USC Cardiologia, Dipartimento Cardiovascolare, Ospedali Riuniti di Bergamo, Largo Barozzi 1, Bergamo, Italy.
Expert Rev Pharmacoecon Outcomes Res. 2010 Feb;10(1):49-61. doi: 10.1586/erp.10.1.
Drug-eluting stents substantially reduce restenosis compared with bare-metal stents and represent a significant advance in percutaneous coronary interventions. Accordingly, drug-eluting stents have been rapidly adopted into practice and are currently used in the vast majority of complex percutaneous coronary procedures. However, in the last 2 years, concerns have been raised regarding their long-term safety, especially regarding the risk of late and very-late stent thrombosis. Delayed endothelial coverage after drug-eluting stent implantation is thought to prolong the window of vulnerability to stent thrombosis, which requires a prolonged dual antiplatelet therapy. Recent registry studies and meta-analyses seem to have provided reassuring results regarding the long-term rates of death and myocardial infarction associated with the use of drug-eluting stents compared with bare-metal stents. However, data are not consistent and concerns remain.
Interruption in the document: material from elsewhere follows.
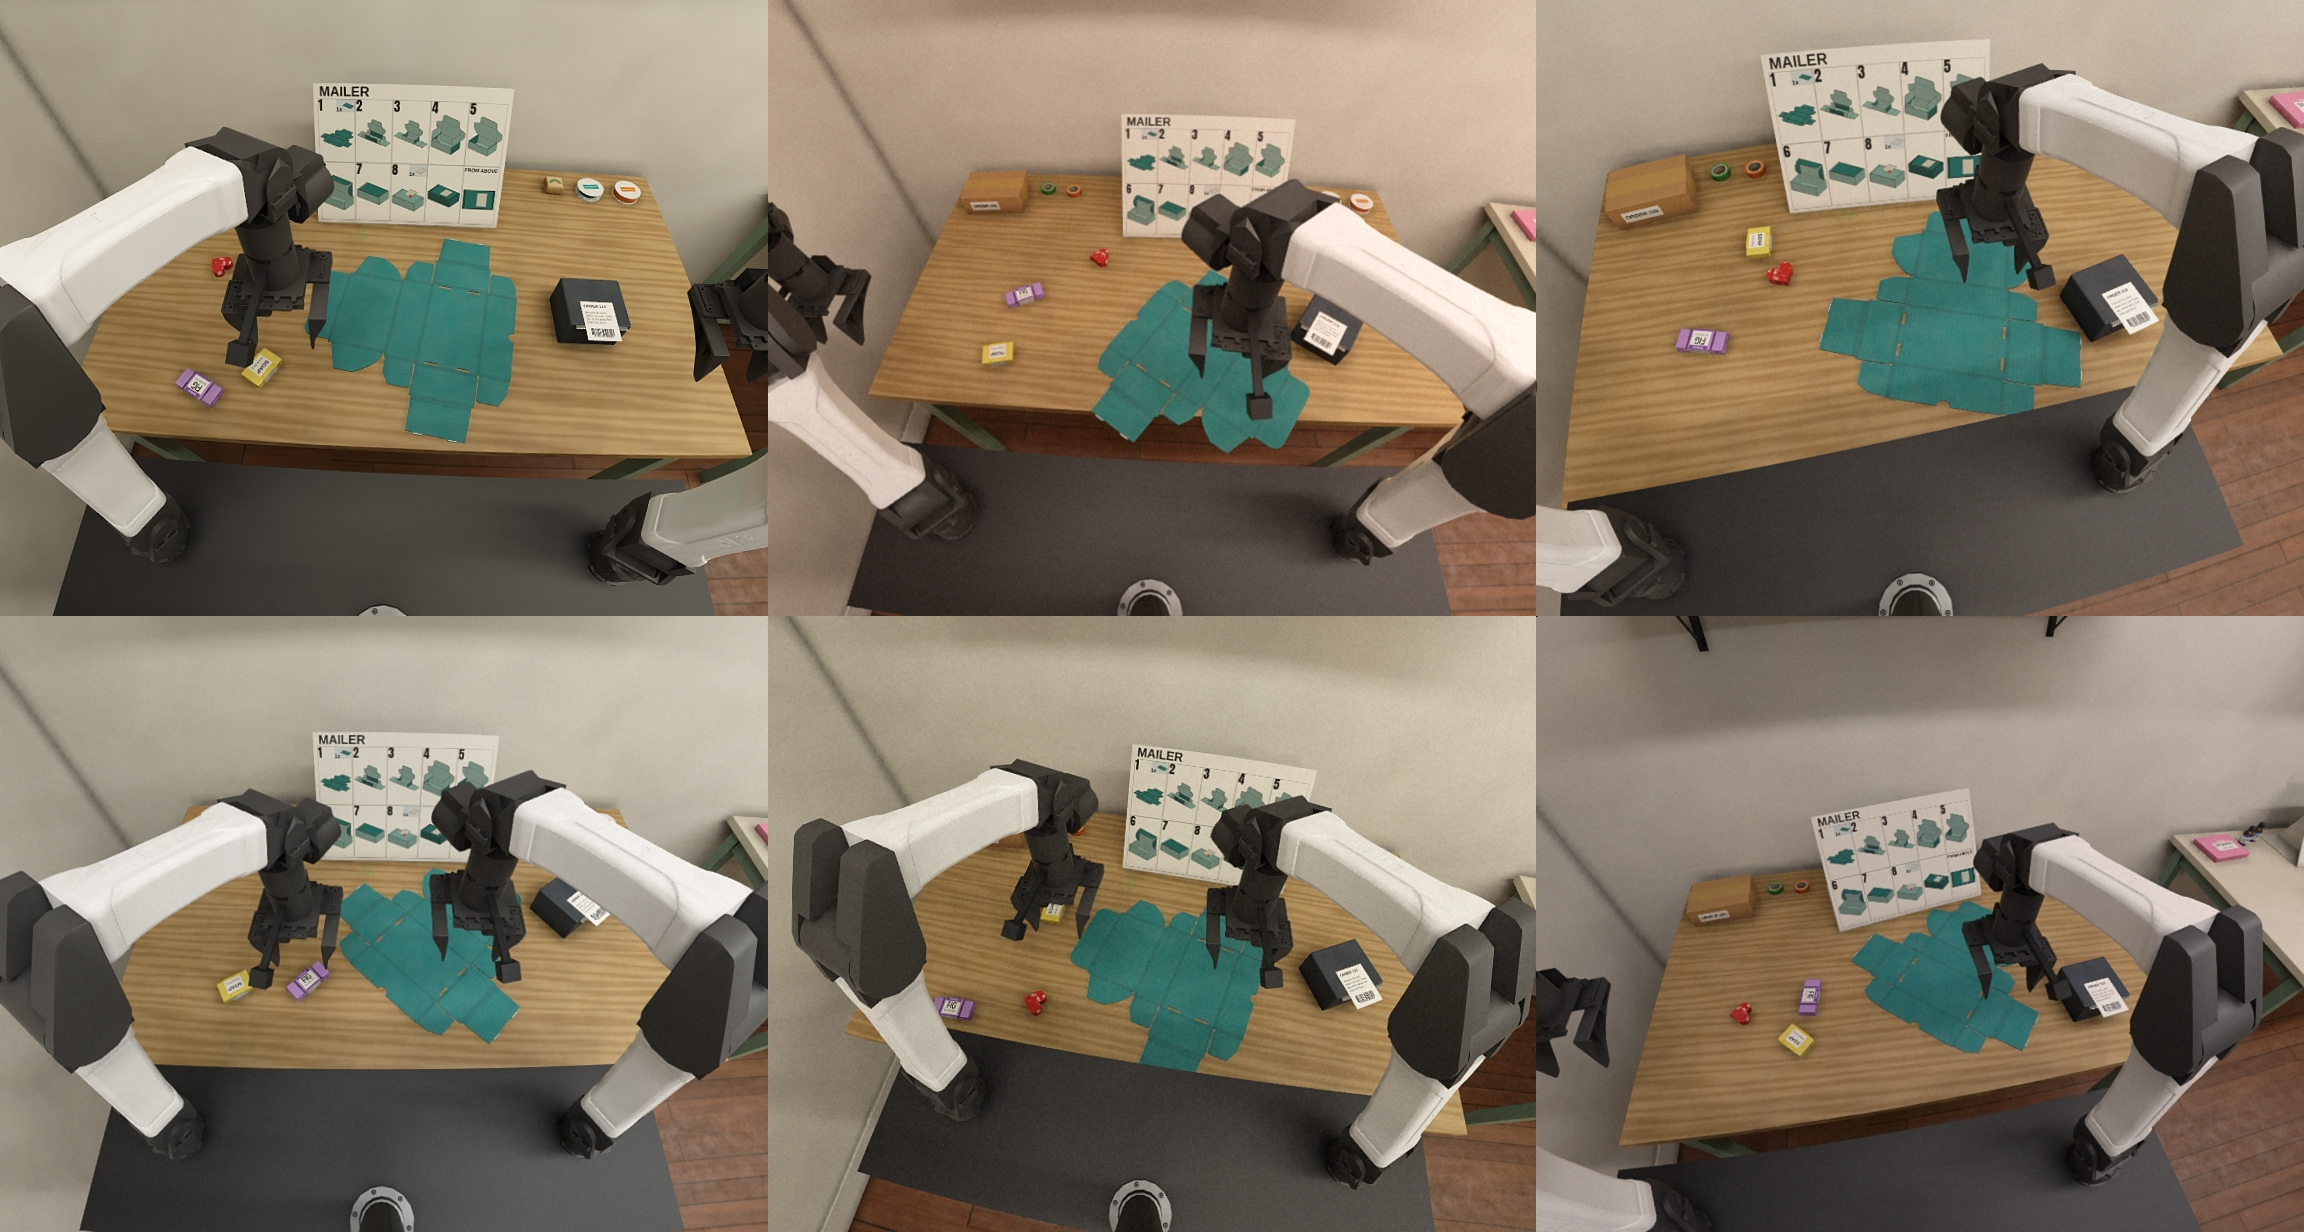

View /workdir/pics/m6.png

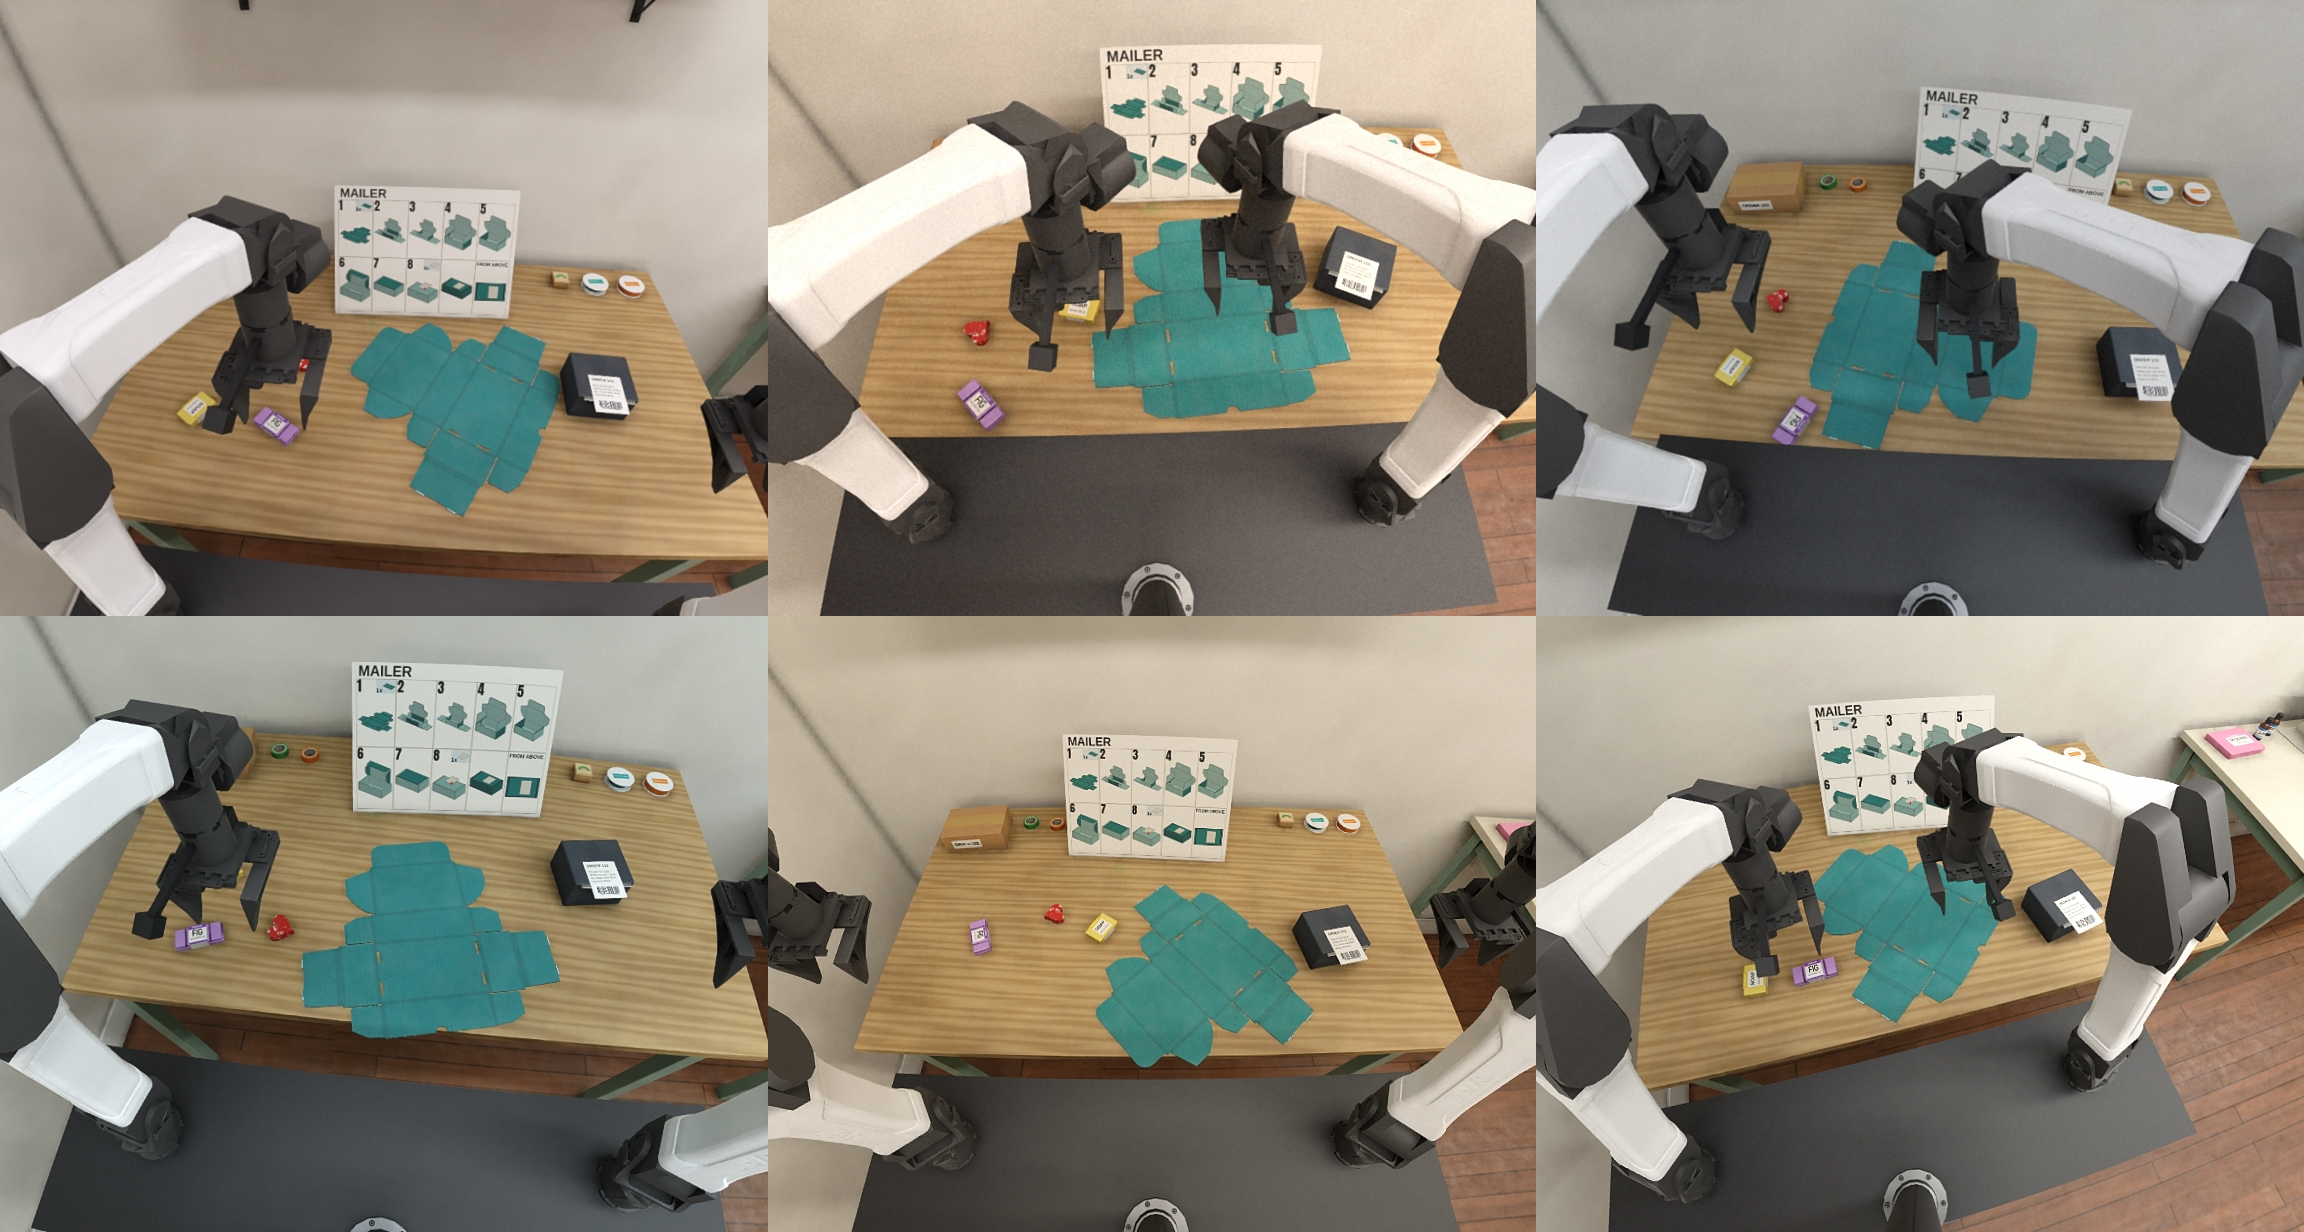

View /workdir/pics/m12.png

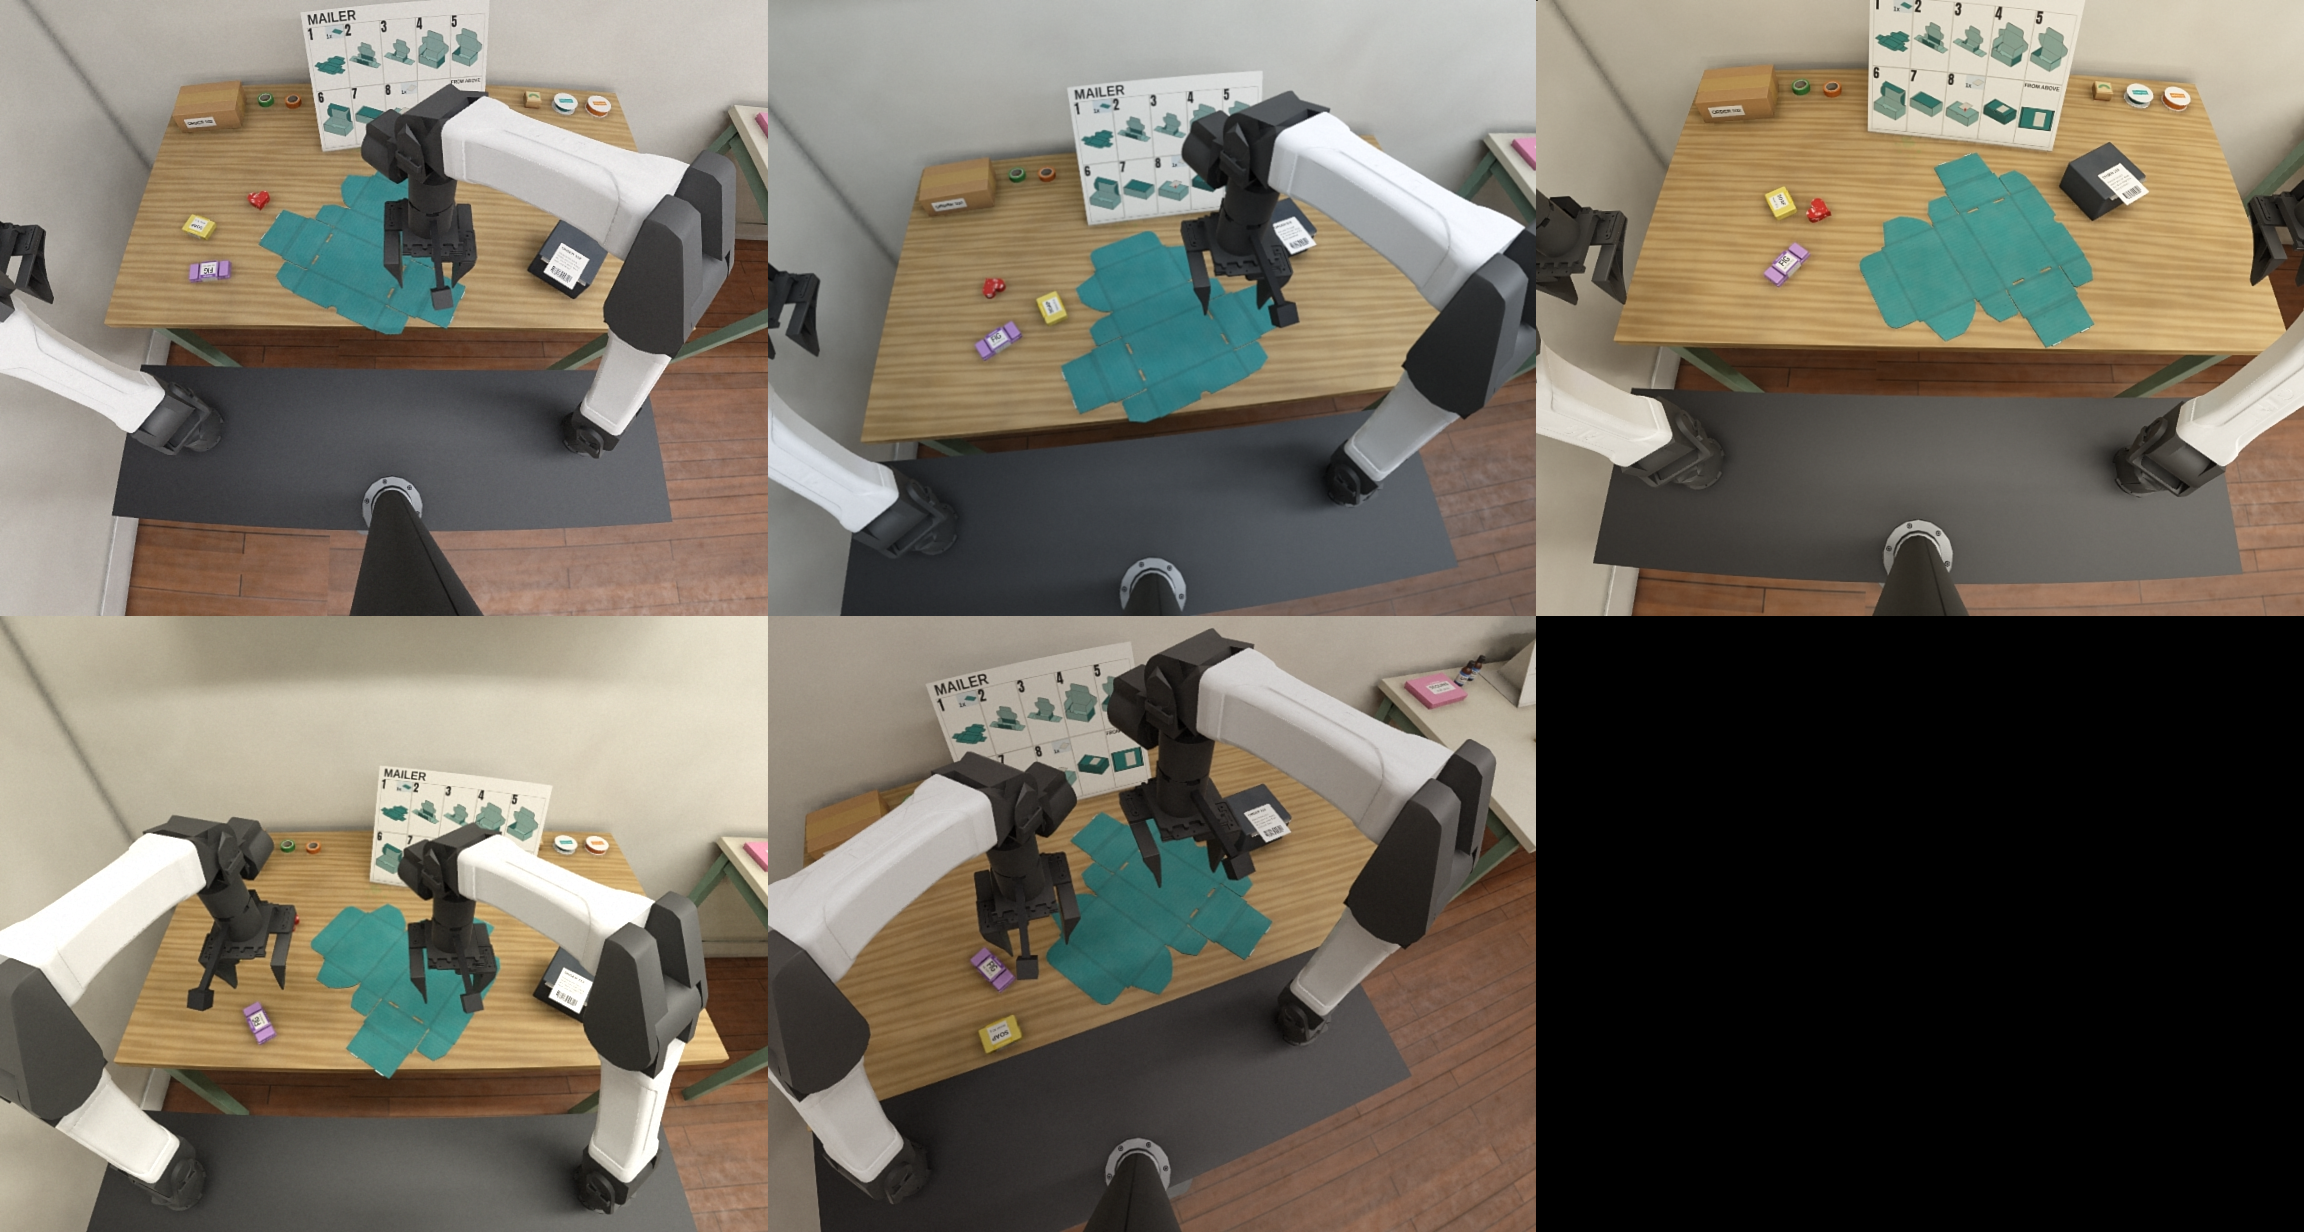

药物洗脱支架与裸金属支架相比,可显著降低再狭窄率,是经皮冠状动脉介入治疗的重大进展。因此,药物洗脱支架已迅速被广泛应用于临床实践中,目前已被广泛应用于绝大多数复杂的经皮冠状动脉介入手术中。然而,在过去的 2 年中,人们对其长期安全性提出了担忧,尤其是关于晚期和极晚期支架内血栓形成的风险。药物洗脱支架植入后内皮覆盖延迟被认为延长了支架内血栓形成的易损窗口,这需要更长时间的双联抗血小板治疗。最近的登记研究和荟萃分析似乎提供了令人放心的结果,表明与裸金属支架相比,药物洗脱支架的使用与死亡率和心肌梗死的长期发生率相关。然而,数据并不一致,担忧仍然存在。